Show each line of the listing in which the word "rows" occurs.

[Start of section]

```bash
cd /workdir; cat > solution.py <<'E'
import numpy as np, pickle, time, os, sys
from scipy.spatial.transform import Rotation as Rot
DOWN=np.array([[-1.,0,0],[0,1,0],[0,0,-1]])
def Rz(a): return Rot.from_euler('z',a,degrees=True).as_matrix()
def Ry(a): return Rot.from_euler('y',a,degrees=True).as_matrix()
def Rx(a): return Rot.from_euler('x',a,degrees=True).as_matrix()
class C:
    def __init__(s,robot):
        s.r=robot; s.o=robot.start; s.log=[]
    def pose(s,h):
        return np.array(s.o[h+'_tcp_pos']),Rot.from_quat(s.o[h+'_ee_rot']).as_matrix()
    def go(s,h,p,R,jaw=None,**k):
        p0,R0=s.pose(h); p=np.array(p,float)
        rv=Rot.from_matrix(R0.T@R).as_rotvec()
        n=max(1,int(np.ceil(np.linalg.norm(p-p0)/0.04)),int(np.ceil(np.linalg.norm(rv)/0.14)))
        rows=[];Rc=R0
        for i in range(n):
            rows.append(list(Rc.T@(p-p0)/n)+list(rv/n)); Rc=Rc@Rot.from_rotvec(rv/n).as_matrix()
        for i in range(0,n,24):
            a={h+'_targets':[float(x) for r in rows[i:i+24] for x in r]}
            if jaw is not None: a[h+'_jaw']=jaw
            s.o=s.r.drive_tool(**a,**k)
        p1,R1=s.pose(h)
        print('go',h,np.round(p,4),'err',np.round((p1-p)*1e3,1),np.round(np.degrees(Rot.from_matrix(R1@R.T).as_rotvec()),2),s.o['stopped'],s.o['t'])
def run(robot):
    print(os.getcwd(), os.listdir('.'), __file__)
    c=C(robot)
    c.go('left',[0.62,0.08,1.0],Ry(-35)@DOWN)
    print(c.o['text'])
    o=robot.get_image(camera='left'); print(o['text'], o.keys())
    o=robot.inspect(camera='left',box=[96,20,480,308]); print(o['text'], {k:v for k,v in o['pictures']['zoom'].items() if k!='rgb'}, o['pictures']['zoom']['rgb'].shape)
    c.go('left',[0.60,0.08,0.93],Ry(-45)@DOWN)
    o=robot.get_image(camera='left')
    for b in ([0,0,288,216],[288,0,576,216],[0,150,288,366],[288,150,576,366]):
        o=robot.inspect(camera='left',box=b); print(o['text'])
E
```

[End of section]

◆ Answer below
        rows=[];Rc=R0
            rows.append(list(Rc.T@(p-p0)/n)+list(rv/n)); Rc=Rc@Rot.from_rotvec(rv/n).as_matrix()
            a={h+'_targets':[float(x) for r in rows[i:i+24] for x in r]}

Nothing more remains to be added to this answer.